Его бледное умное лицо резко контрастировало с круглым красным лицом Роджера, позади которого он сидел, и я подумал, что если мне когда-нибудь придется выбирать специалиста по раковым заболеваниям — надеюсь, такой необходимости не возникнет, поскольку я испытываю страх перед врачами, как любой человек, который ничем серьезным в жизни не болел, — то я без колебаний обращусь к Уильяму.
Всемером мы занимали почти все пространство каюты. Я осушил бокал и с ощущением приятной расслабленности, которое приходит с последним глотком хорошего коктейля, окинул взглядом нашу компанию.
Чтобы лучше оценить их всех, я принялся мысленно описывать каждого, словно проводил инвентаризацию.
Мне нравится находиться среди молодежи — и среди друзей. Слева с сигаретой во рту сидела Эвис Лоринг и смотрела на меня взглядом, полным грустного очарования. Рядом с Эвис, между ней и дверью, устроился ее кузен Роджер Миллз, наш хозяин и преуспевающий врач; когда я перевел на него взгляд, он подносил к губам стакан с виски. Уильям Гарнетт один занимал дальнее сиденье в конце каюты и, подобно всем неугомонным молодым людям, сидел на самом краешке, подперев голову ладонями; я сказал себе, что скоро он будет самым известным из всех нас. На боковой койке дальше от двери лениво растянулась Тоня Гилмор, запустив пальцы в волосы Филиппа Уэйда. Сам Филипп закрыл глаза и являл собой воплощение счастливой праздности.
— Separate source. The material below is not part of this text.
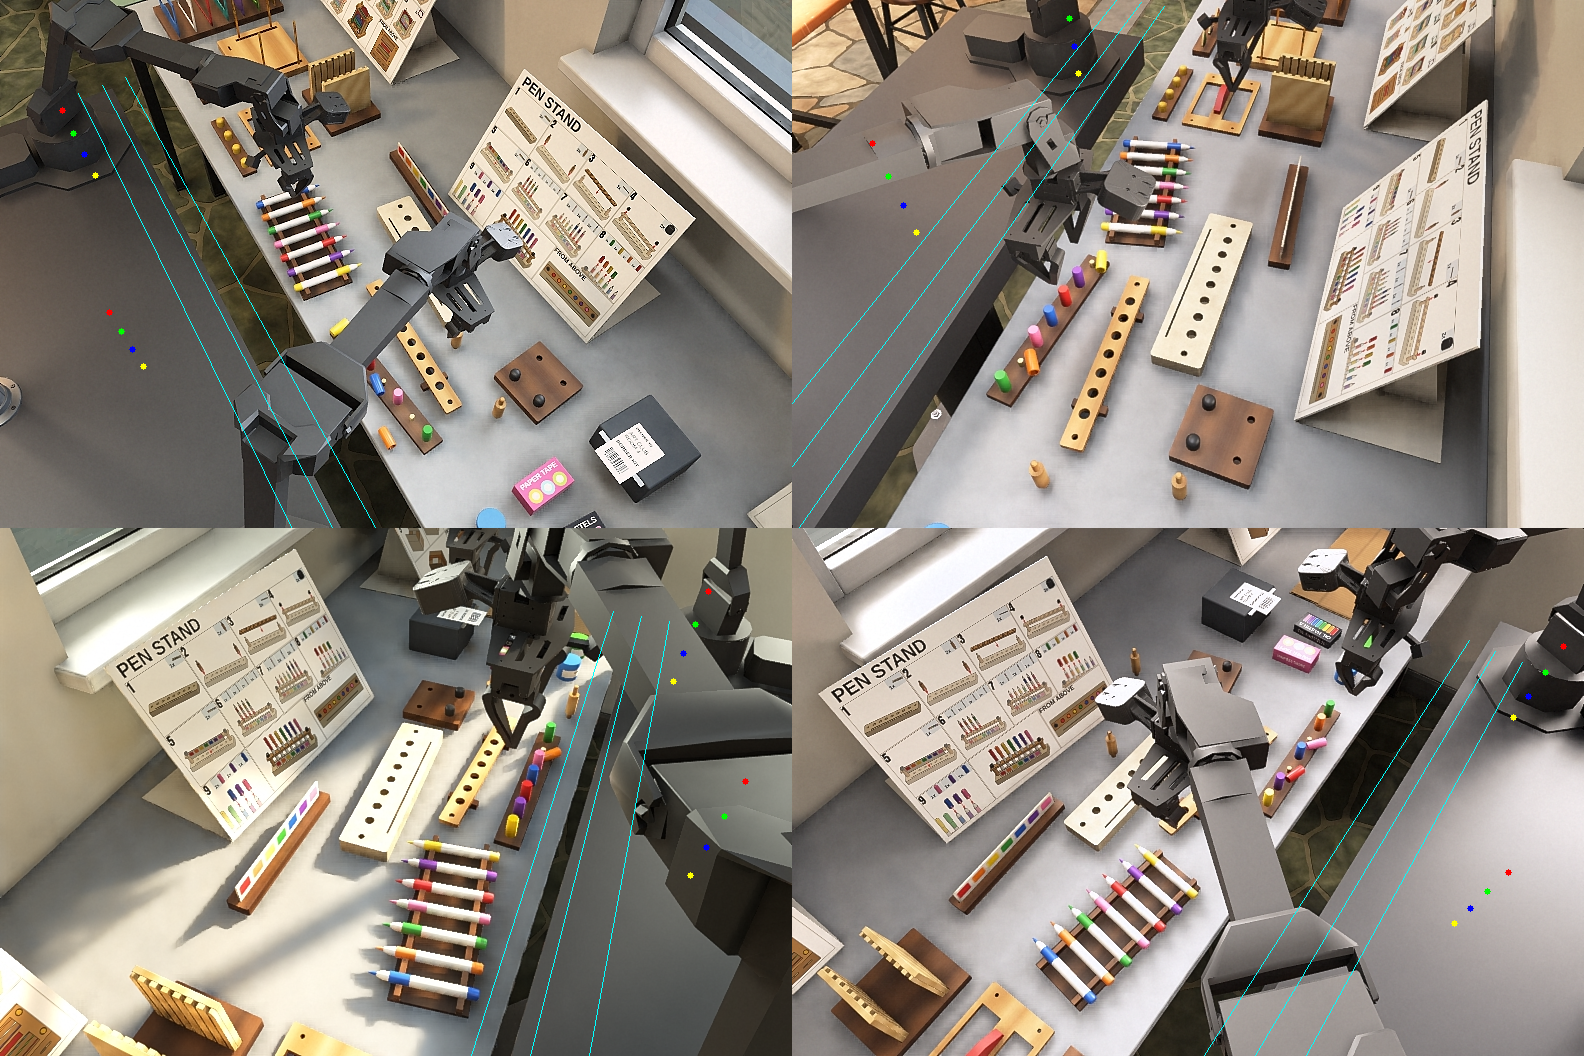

Затем мой взгляд вернулся к ближнему краю каюты, где в другом углу расположился Кристофер Таррант: худое загорелое лицо наполовину скрыто в тени, глубоко посаженные глаза внимательно следят за руками Эвис.
Шестеро милых и приятных людей, подумал я, и жизнь показалась мне прекрасной. За исключением Тони, которую, насколько мне было известно, все, кроме Филиппа, видели впервые, мы хорошо знали друг друга. Мы познакомились три года назад на многолюдной вечеринке на вилле в Южной Италии, и теперь я очень дорожу завязавшейся дружбой — остается верить и надеяться, что остальные тоже. Окинув взглядом нашу компанию, я удовлетворенно улыбнулся.
— У вас самодовольный вид, Йен, — произнесла Эвис, наклоняясь ко мне.
— Дорогая моя, — ответил я, — самодовольство — одна из немногих компенсаций за старость. Мы все испытываем удовольствие от пребывания здесь, с людьми, которые нам нравятся. Но вы, молодые, склонны скрывать свои чувства. Я же просто радуюсь и открыто признаю это.